“Nunca le oí comentarios irrespetuosos sobre los grandes, nunca empleó el método del bluff, tan del gusto al uso en nuestros días, típico del desdén petulante que pone de relieve la juventud o adolescencia efectista”, escribió Max Brod al recordar a su amigo Franz Kafka. Refería que “veía, además, rasgos aislados dignos de admiración en hombres que merecían el descrédito general. Y en grandes hombres, que él mismo admiraba, encontraba detalles ridículos. Pero jamás tuvo una intención peyorativa al hacer resaltar la hilaridad de esos rasgos aislados; más bien un llanto suave que lo lamentaba o la demostración de algo inasequible, de algo que escapara a nuestra inteligencia terrenal. El afecto con el que pensaba en Goethe y Flaubert se mantuvo inmutable durante los 22 años que estuve cerca de él. De algunos autores (como Hebbel y Grillparzer), más que la obra, Kafka prefería los diarios; al menos, eso me parecía”.
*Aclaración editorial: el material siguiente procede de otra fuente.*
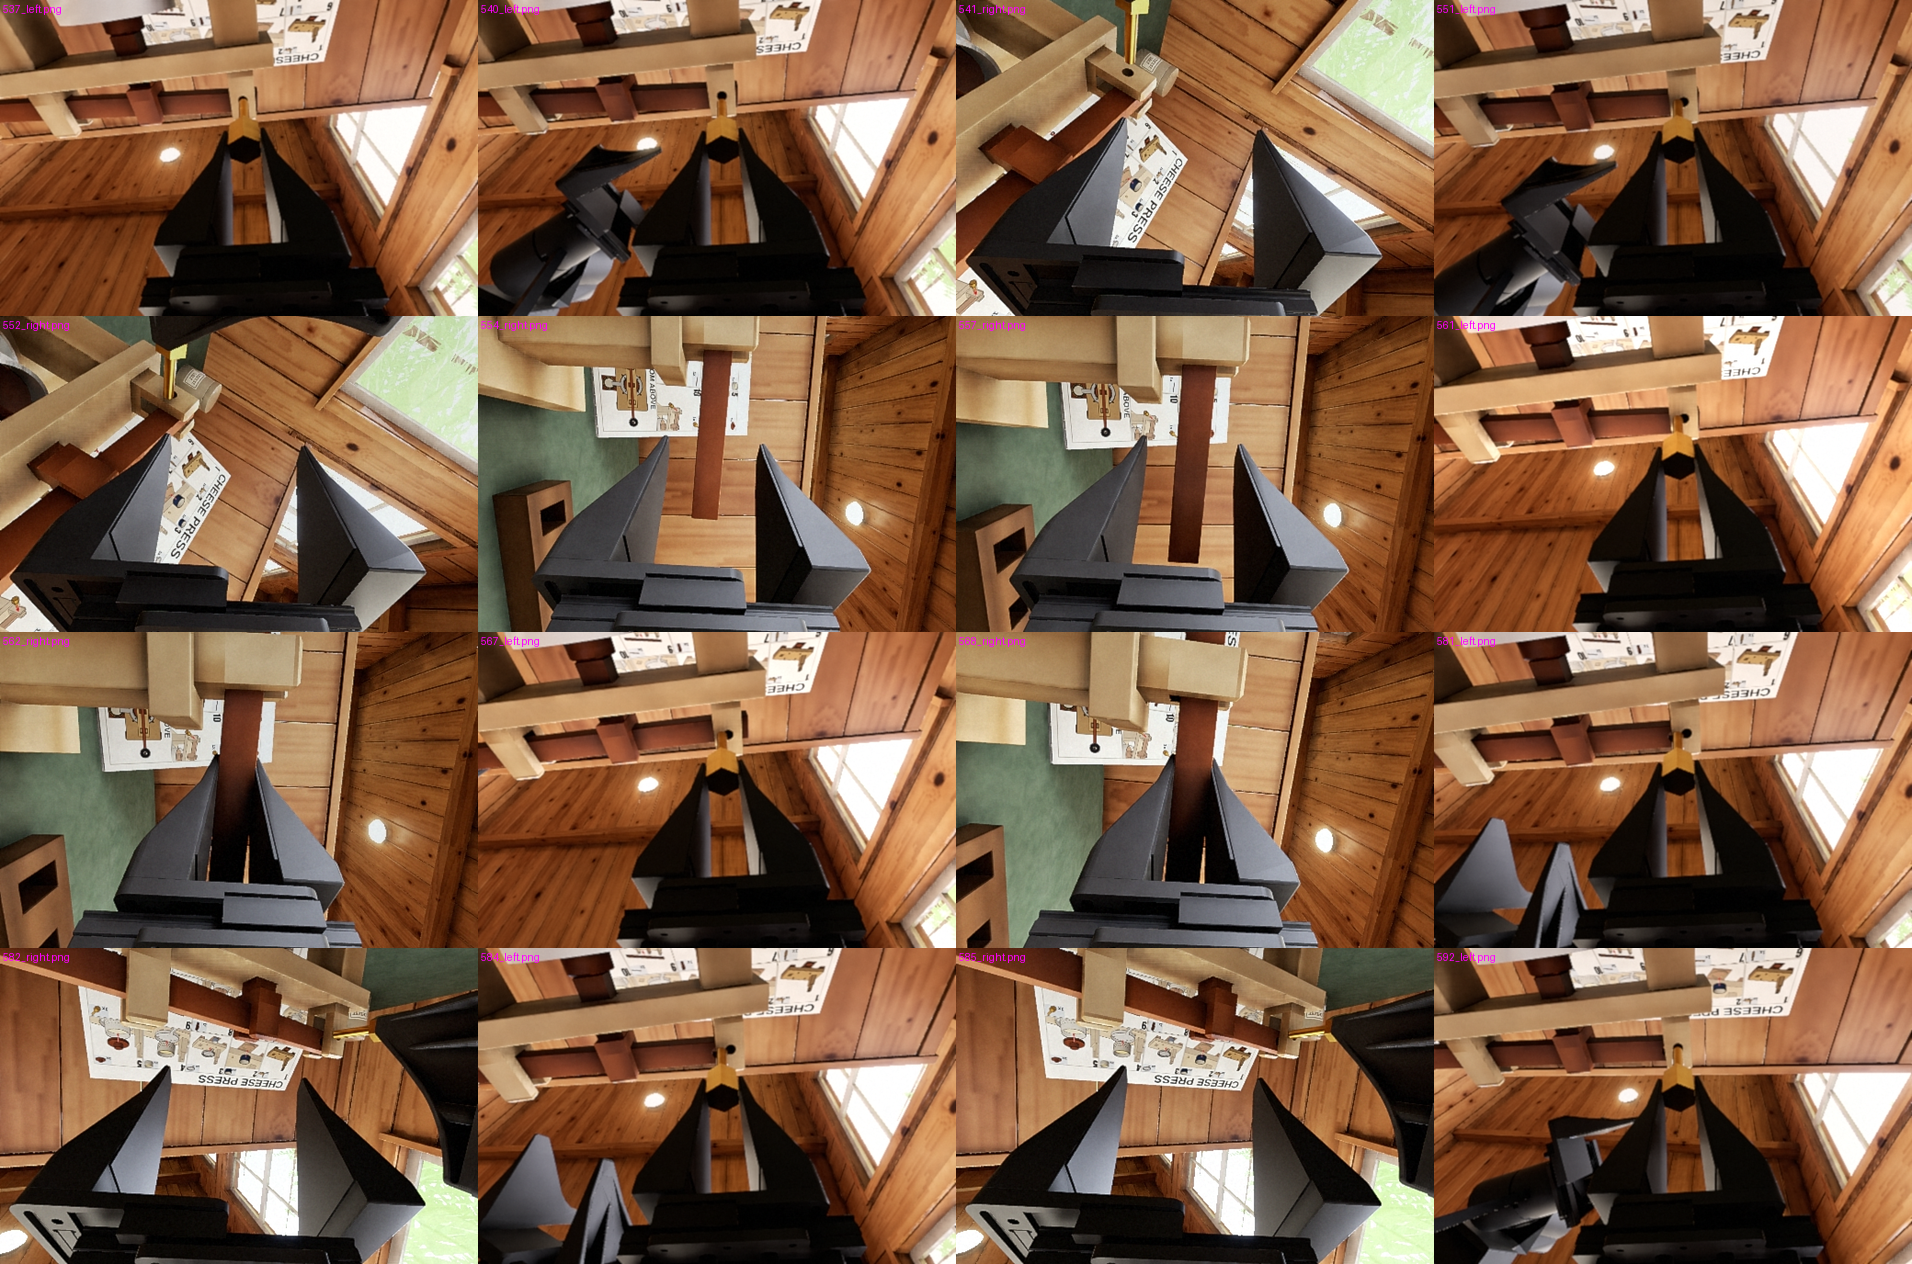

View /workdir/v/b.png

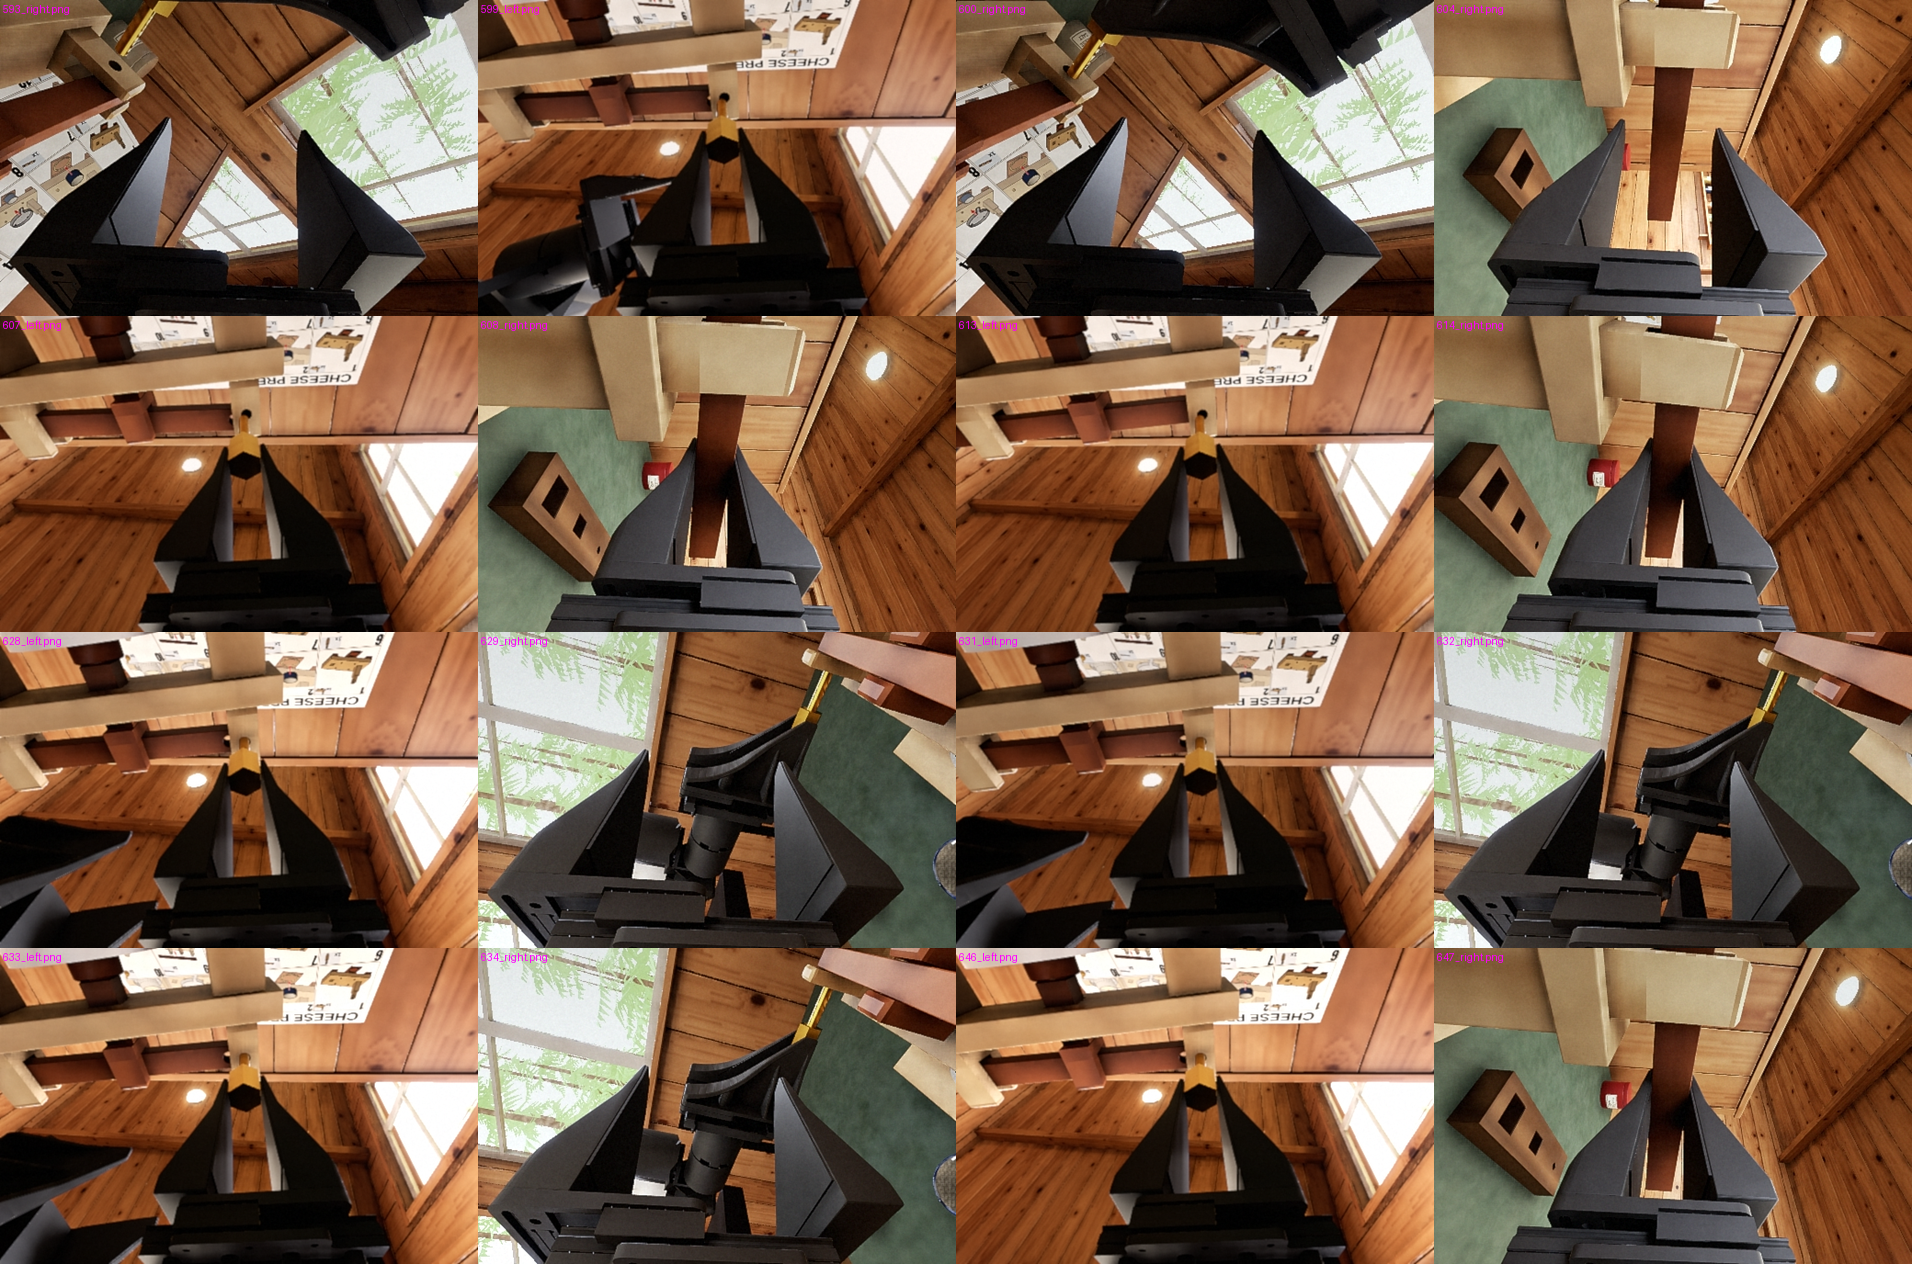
Algo de esos juicios se han preservado en sus cuadernos de diario, en los que Kafka no sólo comenta lecturas de Goethe, de Von Kleist, de Hauptmann, de “las narraciones de Wilhelm Schäfer, leídas sobre todo en alta voz, las leo con el mismo placer atento con que me haría pasar por la lengua un trozo de hilo. Ayer por la tarde me resultaba al principio algo difícil soportar a Valli, pero cuando le presté El desdichado y ella lo leyó un poco y debió estar realmente bajo la influencia del relato, yo la amé por esta influencia y la acaricié”. También pueden descubrirse apuntes sugerentes, ideas como las que Novalis consideraba “granos de polen”, esbozos de ensayos como lo que nombró Esquemas sobre las características de las literaturas menores, su debilidad por las listas.
Sin miedo al pudor, con la libertad natural que confiere la soledad, aunque se confiesa que le lee de ellos a su amigo Max Brod, en esos cuadernos también ejercía una crítica rigurosa, contundente, implacable de sus escritos como, por ejemplo, “la amargura que sentí anoche cuando, en casa de Baum, Max leyó mi pequeña narración del automóvil. Me había encerrado en mí mismo frente a todos y frente a la narración, con la barbilla clavada literalmente en el pecho. Las frases desordenadas de esta historia, con unas lagunas en las que uno podría meter las dos manos; una frase suena aguda, otra suena grave, al garete; una frase se roza con la otra, como la lengua con un diente cariado o mal colocado; una frase se nos viene encima con un arranque tan brutal que todo el cuento se hunde en un asombro mal dispuesto; una somnolienta imitación de Max (reproches reprimidos-alentados) avanza oscilante; a veces parece un curso de baile en su primer cuarto de hora. Me doy a mí mismo la explicación de que tengo demasiado poco tiempo y tranquilidad para extraer de mí, en su totalidad, las posibilidades de mi talento. De ahí que únicamente salgan a la luz unos esbozos inconexos que llenan, por ejemplo, todo el cuento del automóvil. Si alguna vez lograra acabar un todo de proporciones mayores, bien estructurado de principio a fin, entonces el relato nunca podría desprenderse definitivamente de mí, y yo podría oir su lectura tranquilo y con los ojos abiertos, como el consanguíneo de una narración llena de salud, pero ahora cada pedazo de la historia deambula sin patria y me empuja en la dirección opuesta —y aún puedo por darme por satisfecho si esta explicación es cierta.”
Y, sin embargo, Kafka sabía que los críticos más certeros de su escritura podían ser sus personajes, como los de El Proceso, que juzgan “Ante la ley”.